Le cinéma algérien à travers les affiches à Tunis

Le cinéma algérien était tellement connu qu'il suffit de le montrer en affiche, c'est ce qui s'est passé récemment en Tunisie où une exposition des ´´Affiches de films algériens´´ a été organisée à la Cinémathèque tunisienne, à travers l'affiche du film gagnant de la Palme d'or au festival de Cannes 1975, ´´Chronique des années de braise´´ du réalisateur Mohamed Lakhdar Hamina.
L'exposition, dont l'ouverture au public a coïncidé avec la célébration, de la fête de l'indépendance algérienne le 5 Juillet, a présenté une variété d'affiches de films comme ´´La bataille d'Alger´´ du réalisateur italien Gillo Pontecovo, une fiction de 121mn sortie en 1966. Outre les nombreux prix remportés à l'échelle internationale, ce film est le seul dans l'histoire des Oscars à être nominé durant deux années non consécutives, pour la catégorie du meilleur film en langue étrangère. Le film de Mohamed Lakhdar Hamina, depuis sa nomination à Cannes, demeure la seule oeuvre cinématographique de la région africaine et arabe à avoir remporté la plus haute distinction du prestigieux festival international. Le réalisateur Mohamed Lakhdar Hamina est parmi les réalisateurs qui se sont distingués dans ce genre de films sur la lutte pour l'indépendance. Autour de ce même thème, il tourne son dernier film ´´Crépuscule des ombres´´, présenté à l'ouverture du ´´Focus Algérie´´ aux JCC 2017 en présence de son fils Malik Lakhdhar Hamina, coscénariste et directeur artistique du film. L'Algérie reste aussi parmi les trois pays africains à avoir remporté l'Oscar du meilleur film étranger, aux côtés de l'Afrique du Sud et de la Côte d'Ivoire. Les films de Rachid Bouchareb demeurent aussi les principaux films de la cinématographie algérienne avec notamment ´´Bâton rouge´´ (1985), ´´Cheb´´ (1991) et ´´Hors la loi´´ (2010). Des affiches du réalisateur et producteur franco-algérien Rachid Bouchareb qui a à son actif plusieurs films de fiction du genre longs et courts-métrages dont les plus récents ´´La voie de l'ennemi´´ et ´´Le flic de Belleville.´´
Une autre affiche est celle de ´´Vivre au paradis´´ (1997), une fiction qui a notamment remporté le Tanit d'or des Journées cinématographiques de Carthage (JCC). Ce film est l'oeuvre de Boualem Guerdjou, réalisateur scénariste et acteur français d'origine algérienne. A l'Affiche de ´´Moissons d'acier´´, fiction du réalisateur Ghaouti Bendeddouche, est visible le portrait de l'actrice tunisienne Zohra Faïza dans ce film datant de 1983.
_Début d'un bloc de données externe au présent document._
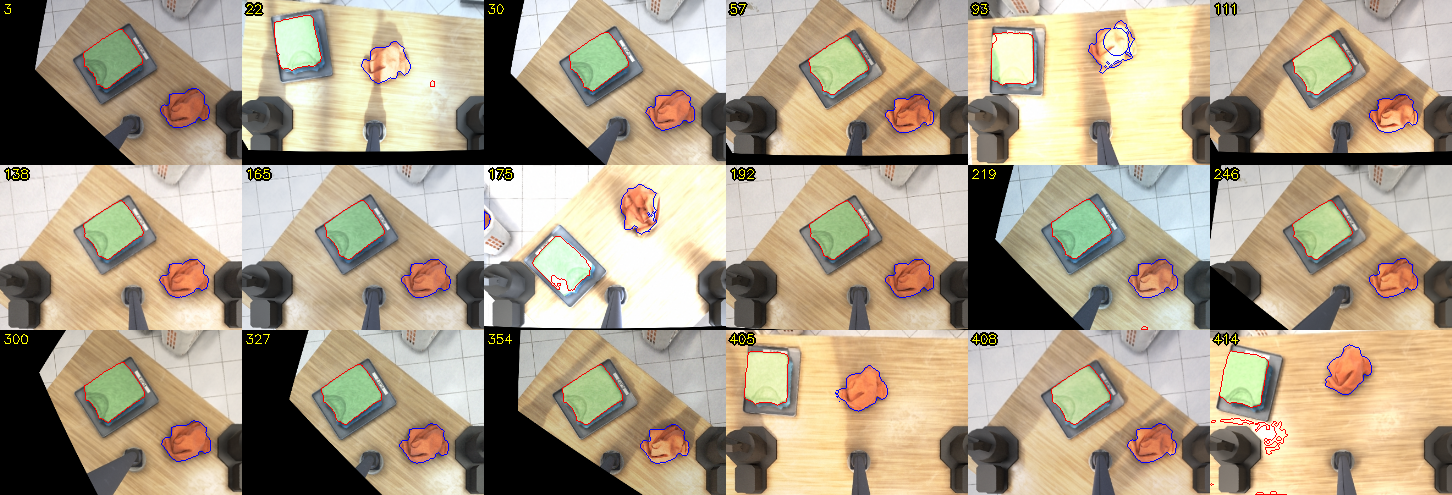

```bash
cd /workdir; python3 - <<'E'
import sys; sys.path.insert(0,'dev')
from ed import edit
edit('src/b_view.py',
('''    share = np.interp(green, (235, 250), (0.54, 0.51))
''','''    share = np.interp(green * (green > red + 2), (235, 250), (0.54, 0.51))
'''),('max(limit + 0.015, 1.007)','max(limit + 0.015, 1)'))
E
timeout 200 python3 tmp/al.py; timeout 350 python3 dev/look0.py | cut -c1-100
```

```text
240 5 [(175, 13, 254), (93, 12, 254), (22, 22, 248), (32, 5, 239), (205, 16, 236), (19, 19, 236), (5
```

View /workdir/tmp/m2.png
Le cinéma algérien avait commencé avec la guerre de la Libération nationale. Le premier film a été ´´Djamila´´, oeuvre de l'Egyptien Youssef Chahine réalisée en hommage aux héros de l'indépendance de l'Algérie proclamée le 5 Juillet 1962. Pour les trois décennies ayant suivi l'indépendance du pays, plusieurs films ont fait la gloire du cinéma algérien. Des films qui, généralement, abordent ce thème douloureux de l'Histoire, le colonialisme français et ses séquelles après des atrocités vécues durant plus d'un siècle. Ce sont des films qui reprennent cet épisode sombre ayant pris fin par la libération du pays et un bilan lourd en pertes humaines, ce qui a valu à l'Algérie l'appellation du pays d'un million et demi de martyrs.